Là, j’ai un peu glissé, je suis allé plus vite que je ne pensais, mais il serait déloyal de revenir en arrière. Tu as donc le droit de penser а ma bite. Mais sans te jeter dessus. Sans te presser. Je suis sûr que tout de suite tu ne penses qu’а te l’enfoncer tout du long et à te branler en même temps, mais non, il va falloir patienter, suivre mon rythme qui en gros consiste а toujours ralentir, retarder, retenir. J’ai été éjaculateur précoce dans ma jeunesse, c’est une expérience affreuse, il y a de quoi se suicider, c’est ce qu’a fait Cesare Pavese, et de cette expérience affreuse m’est venue par la suite la conviction que la plus grande jouissance consiste а être tout le temps au bord de la jouissance. C’est lа que j’aime être, exactement: au bord, et toujours repousser ce bord, effiler toujours plus cette pointe. Tu trouvais ça un peu perturbant au début, maintenant non. Maintenant tu aimes qu’avant de te lécher je te caresse longtemps le clitoris rien qu’en respirant très près, en jouant de la chaleur du souffle, en étirant l’attente du premier coup de langue. Tu aimes qu’avant de te l’enfoncer а fond et de te tringler je reste longtemps le gland а l’entrée de tes lèvres, tu aimes alors me dire en me regardant dans les yeux que tu aimes ma bite dans ta chatte, tu aimes le répéter et c’est ce que tu vas faire maintenant. Là, dans le train. Tu vas dire «j’ai envie de ta bite dans ma chatte», а voix très basse évidemment, mais tu vas le dire quand même, pas seulement en pensée, tu vas former les sons avec tes lèvres. Tu vas prononcer ces mots aussi fort que tu peux le faire sans que tes voisins t’entendent. Tu vas chercher ce seuil sonore et t’en approcher aussi près que tu peux sans le franchir. Tu as déjа vu quelqu’un réciter un chapelet? Fais pareil. Le mantra de base étant «j’ai envie de ta bite dans ma chatte», toutes les variations sont bienvenues et je compte bien que tu donnes libre cours à ton imagination. Vas-y. Jusqu’à Poitiers qui ne doit plus être très loin, si mes calculs sont bons.
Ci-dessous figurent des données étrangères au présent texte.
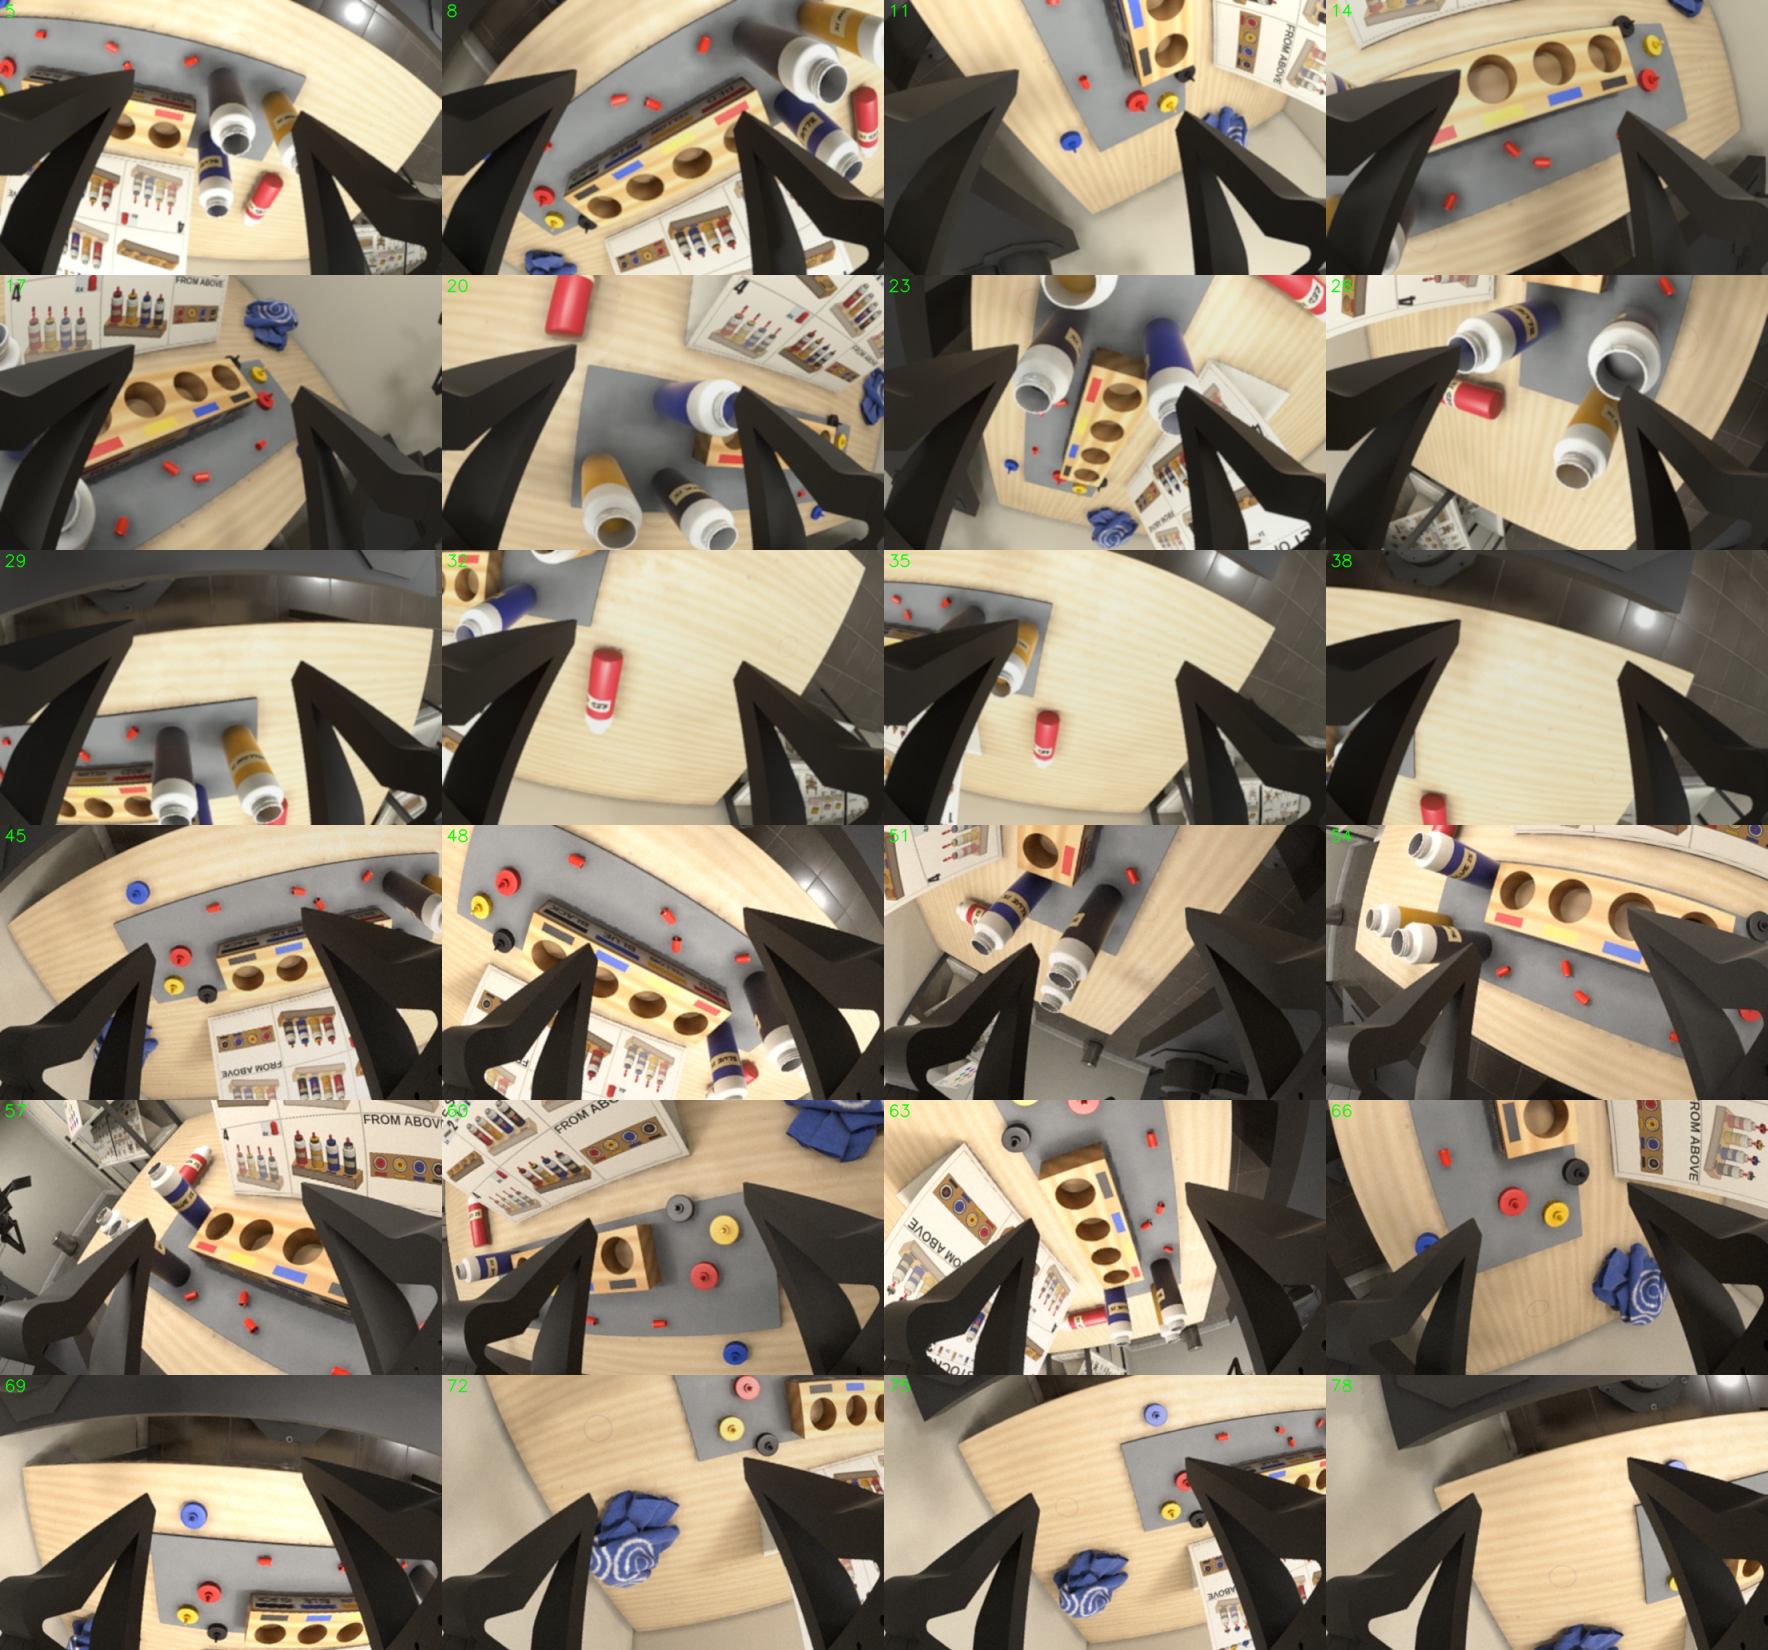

Pendant ce temps, moi, je pense à tes voisins. Il faut avouer que je ne suis pas très à l’aise avec ces personnages qu’il est tentant d’utiliser, mais qui échappent dangereusement à mon contrôle. J’ai bien conscience, du reste, que cette lettre présente à la fois l’aspect délicieux d’un objet de pur plaisir et celui, légèrement angoissant, d’un truc de control freak caractérisé. Si tout s’est bien passé, si tu as respecté les temps indiqués, tu lis cette page le samedi 20 juillet vers 16 h 15, le train venant de repartir après l’arrêt à Poitiers. Moi, je l’ai écrite fin mai, avant de partir en Russie. J’ai demandé très tôt aux gens du Monde qu’on fixe la date de parution, ils ne comprenaient pas pourquoi j’y attachais tant d’importance, alors je leur ai dit comme à toi que c’était une histoire d’anticipation et que, pour anticiper, j’avais besoin d’une échéance précise. C’était vrai. Je ne savais pas encore ce que nous ferions au mois d’août, en revanche il était entendu qu’а partir de la mi-juillet je serais avec mes fils chez mes parents, dans l’île de Ré, et que tu nous y rejoindrais la deuxième semaine. Les nouvelles paraissant le samedi, il fallait que tu prennes le train ce samedi-ci, et surtout pas avant 14 heures, pour que Le Monde soit déjа en kiosque. Avec l’espoir qu’en cette période de vacances il serait difficile de le changer, j’ai pris soin de réserver à l’avance ton billet. On peut donc dire qu’en bon obsessionnel j’ai mis le maximum de chances de mon côté. Mais ça ne m’empêche pas de savoir, comme le sait tout obsessionnel, que de l’autre côté il y a le hasard, l’imprévu, tout ce qui peut foutre en l’air les plans les mieux goupillés. Et lа, c’est l’horreur.